Croatia is located on the other side of the region, with the border between Croatia and Slovenia running in the Gulf of Piran, which is located in the northern part of the Adriatic Sea and is a part of the Gulf of Trieste. This leaves Slovenia with very little access to neutral waters.
Unable to reach an amicable settlement with Croatia, where nationalist sentiments are running high, Slovenia has been trying to negotiate a solution to the dispute. Slovenia chose not suspend discussions on the subject during its EU presidency; even though it knew that it should primarily focus on common European issues rather than arguing about a local border dispute with a country like Croatia, which was negotiating accession to the EU.
In December 2008, several months after the end of its EU presidency, Slovenia vetoed the EU’s accession talks with Croatia, thereby clearly demonstrating its incapacity to accept one of the fundamental principles of the EU. The accession talks comprise 35 items that concern different spheres of politics, economics and the law, whereas border disputes must be settled either before or immediately after the candidate country joins the EU.
The EU was not designed to settle border disputes. It operates based on a principle formulated by the visionary Richard Coudenhove-Kalergi, who believed that borders should be dissolved rather than moved.
In September 2009, Slovenia lifted its veto on Croatia's accession talks as Croatia had promised to entrust the border issue to the European Court and the two countries pledged to honour the court’s ruling on the issue.
These examples clearly show that postCommunist countries have yet to learn how to adjust their customs and concepts of international relations to EU principles and negotiating methods.
In the five years since their accession, these nations have not done much to achieve this goal.

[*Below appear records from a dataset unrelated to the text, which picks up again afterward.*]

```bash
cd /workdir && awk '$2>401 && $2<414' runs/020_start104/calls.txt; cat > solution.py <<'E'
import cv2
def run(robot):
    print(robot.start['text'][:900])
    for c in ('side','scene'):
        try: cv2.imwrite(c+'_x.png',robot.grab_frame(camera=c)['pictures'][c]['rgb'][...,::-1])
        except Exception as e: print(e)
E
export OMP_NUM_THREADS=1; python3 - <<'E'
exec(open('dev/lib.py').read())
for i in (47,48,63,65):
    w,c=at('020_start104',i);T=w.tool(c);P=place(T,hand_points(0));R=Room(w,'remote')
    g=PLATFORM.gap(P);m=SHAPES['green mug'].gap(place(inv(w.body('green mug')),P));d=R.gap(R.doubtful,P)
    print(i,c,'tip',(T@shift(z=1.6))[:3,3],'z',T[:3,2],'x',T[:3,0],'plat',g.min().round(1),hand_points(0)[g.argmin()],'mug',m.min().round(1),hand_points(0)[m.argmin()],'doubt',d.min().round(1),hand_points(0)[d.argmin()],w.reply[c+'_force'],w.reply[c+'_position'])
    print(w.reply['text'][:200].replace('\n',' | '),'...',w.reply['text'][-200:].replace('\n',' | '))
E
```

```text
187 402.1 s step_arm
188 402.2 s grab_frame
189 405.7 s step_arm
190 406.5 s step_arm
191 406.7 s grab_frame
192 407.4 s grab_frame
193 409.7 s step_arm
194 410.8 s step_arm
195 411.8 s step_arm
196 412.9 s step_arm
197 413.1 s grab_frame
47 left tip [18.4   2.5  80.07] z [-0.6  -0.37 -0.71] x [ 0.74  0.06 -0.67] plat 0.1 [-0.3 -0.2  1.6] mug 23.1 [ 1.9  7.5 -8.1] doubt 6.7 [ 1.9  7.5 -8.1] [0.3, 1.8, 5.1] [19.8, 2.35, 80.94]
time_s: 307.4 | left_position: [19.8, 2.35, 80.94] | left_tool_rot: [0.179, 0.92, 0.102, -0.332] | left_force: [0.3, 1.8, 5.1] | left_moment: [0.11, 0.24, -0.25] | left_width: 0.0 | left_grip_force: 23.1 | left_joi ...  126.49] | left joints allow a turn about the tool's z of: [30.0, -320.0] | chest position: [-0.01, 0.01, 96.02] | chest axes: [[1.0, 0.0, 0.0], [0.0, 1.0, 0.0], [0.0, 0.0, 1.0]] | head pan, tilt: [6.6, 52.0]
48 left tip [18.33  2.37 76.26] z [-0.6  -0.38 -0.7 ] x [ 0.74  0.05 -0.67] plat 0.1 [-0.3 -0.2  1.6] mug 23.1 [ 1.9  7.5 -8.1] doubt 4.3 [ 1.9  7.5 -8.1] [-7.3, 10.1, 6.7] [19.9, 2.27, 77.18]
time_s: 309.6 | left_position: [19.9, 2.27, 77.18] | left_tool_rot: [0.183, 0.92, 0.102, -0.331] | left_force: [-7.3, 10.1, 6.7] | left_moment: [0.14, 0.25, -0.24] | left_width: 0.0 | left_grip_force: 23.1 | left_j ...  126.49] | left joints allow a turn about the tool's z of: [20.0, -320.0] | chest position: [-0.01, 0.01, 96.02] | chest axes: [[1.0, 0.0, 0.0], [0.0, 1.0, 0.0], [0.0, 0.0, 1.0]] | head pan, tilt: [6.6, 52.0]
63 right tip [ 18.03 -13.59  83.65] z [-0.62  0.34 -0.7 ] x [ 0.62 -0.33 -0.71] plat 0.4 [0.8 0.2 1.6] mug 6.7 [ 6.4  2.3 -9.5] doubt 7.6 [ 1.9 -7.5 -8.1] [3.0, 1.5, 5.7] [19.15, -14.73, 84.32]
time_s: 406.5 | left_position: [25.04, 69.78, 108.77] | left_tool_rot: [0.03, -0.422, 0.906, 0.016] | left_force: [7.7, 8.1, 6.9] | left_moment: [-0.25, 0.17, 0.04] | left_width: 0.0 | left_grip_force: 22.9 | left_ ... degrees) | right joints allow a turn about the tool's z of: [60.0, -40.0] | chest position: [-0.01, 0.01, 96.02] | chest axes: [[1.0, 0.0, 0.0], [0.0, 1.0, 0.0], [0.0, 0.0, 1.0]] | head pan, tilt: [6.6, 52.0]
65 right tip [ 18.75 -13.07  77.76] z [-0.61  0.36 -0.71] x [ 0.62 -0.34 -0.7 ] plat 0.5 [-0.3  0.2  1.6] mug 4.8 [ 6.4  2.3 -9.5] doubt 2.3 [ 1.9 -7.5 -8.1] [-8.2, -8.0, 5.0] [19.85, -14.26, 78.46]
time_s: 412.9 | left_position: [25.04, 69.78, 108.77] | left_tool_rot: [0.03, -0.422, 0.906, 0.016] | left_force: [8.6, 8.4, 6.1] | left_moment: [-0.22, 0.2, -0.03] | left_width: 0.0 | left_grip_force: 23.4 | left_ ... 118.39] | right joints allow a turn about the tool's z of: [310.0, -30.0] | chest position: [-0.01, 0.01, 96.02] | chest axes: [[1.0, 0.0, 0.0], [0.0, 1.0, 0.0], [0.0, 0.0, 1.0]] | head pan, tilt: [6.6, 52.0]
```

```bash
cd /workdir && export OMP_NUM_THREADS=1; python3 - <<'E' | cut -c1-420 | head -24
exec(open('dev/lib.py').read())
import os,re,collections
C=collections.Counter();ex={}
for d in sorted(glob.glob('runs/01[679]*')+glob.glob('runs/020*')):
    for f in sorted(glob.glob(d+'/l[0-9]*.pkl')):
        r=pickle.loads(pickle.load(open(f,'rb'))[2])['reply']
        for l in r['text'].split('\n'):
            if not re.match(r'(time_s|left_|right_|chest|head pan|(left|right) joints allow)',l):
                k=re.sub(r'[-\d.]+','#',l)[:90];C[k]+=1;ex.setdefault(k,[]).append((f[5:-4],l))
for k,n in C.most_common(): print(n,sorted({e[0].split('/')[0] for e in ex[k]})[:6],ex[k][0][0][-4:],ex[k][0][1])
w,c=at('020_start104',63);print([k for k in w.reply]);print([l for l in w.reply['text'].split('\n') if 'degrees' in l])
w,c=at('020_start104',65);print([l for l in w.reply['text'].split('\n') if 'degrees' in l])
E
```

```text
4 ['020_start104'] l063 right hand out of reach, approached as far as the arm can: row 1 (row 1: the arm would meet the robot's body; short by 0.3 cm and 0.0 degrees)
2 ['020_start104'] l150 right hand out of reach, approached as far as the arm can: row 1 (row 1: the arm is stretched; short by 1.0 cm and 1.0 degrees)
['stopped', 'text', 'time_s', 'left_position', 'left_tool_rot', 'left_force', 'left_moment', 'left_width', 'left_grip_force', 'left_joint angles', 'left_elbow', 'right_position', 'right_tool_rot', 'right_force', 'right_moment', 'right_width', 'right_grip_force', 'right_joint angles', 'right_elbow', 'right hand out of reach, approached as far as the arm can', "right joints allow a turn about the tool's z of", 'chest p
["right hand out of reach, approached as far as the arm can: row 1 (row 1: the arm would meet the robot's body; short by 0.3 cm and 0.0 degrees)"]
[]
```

Unlike these countries, the EU’s most recent president nation Sweden has focused exclusively on climate change since taking over from the Czech Republic in July, 2009. Sweden has been working assiduously to attain a consensus on the problem, which was discussed at the Copenhagen Climate Conference in December.
Sweden’s main goal was to ensure that talks on the new climate protocol arrive at concrete conclusions. The Swedes had already contributed to the success of the Lisbon Treaty referendum in Ireland. Without the assistance of EU agencies, the Council of the European Union and the European Commission, the Irish government could not have resolved the problem single-handedly.
Firstly, the EU accepted some of Ireland’s demands and secondly, it took more affirmative action in Ireland’s proEU campaign than Slovenia did for the first referendum last year during its EU presidency. This compounded disappointment in Slovenia because the EU did very little to ensure the success of the Irish referendum during the nation’s presidency.
The policies that these post-Communist nations have chosen to follow outside the EU and NATO are certain to fail, regardless of how much the EU listens to arguments based on historically justified fears of Russian domination. The decision not to deploy ballistic missile defence systems in Poland and the Czech Republic showed that the EU will never accept bilateral agreements with a non-European power, even as friendly an allied country as the United States.
The EU is working hard to formulate common foreign and security policies, and will not be distracted. German Chancellor Angela Merkel and French President Nicolas Sarkozy, the leading members of the EU, say that one must have no illusions about the standards of democracy in Russia, yet should seek to develop partnership relations with it.
This is a nearly impossible task for small post-Communist countries. The situation would have been simple had Russia come closer to achieving genuine democracy.
In other words, the only reliable kind of action is to support and, whenever possible, influence European policy with regard to the EU’s Eastern neighbours.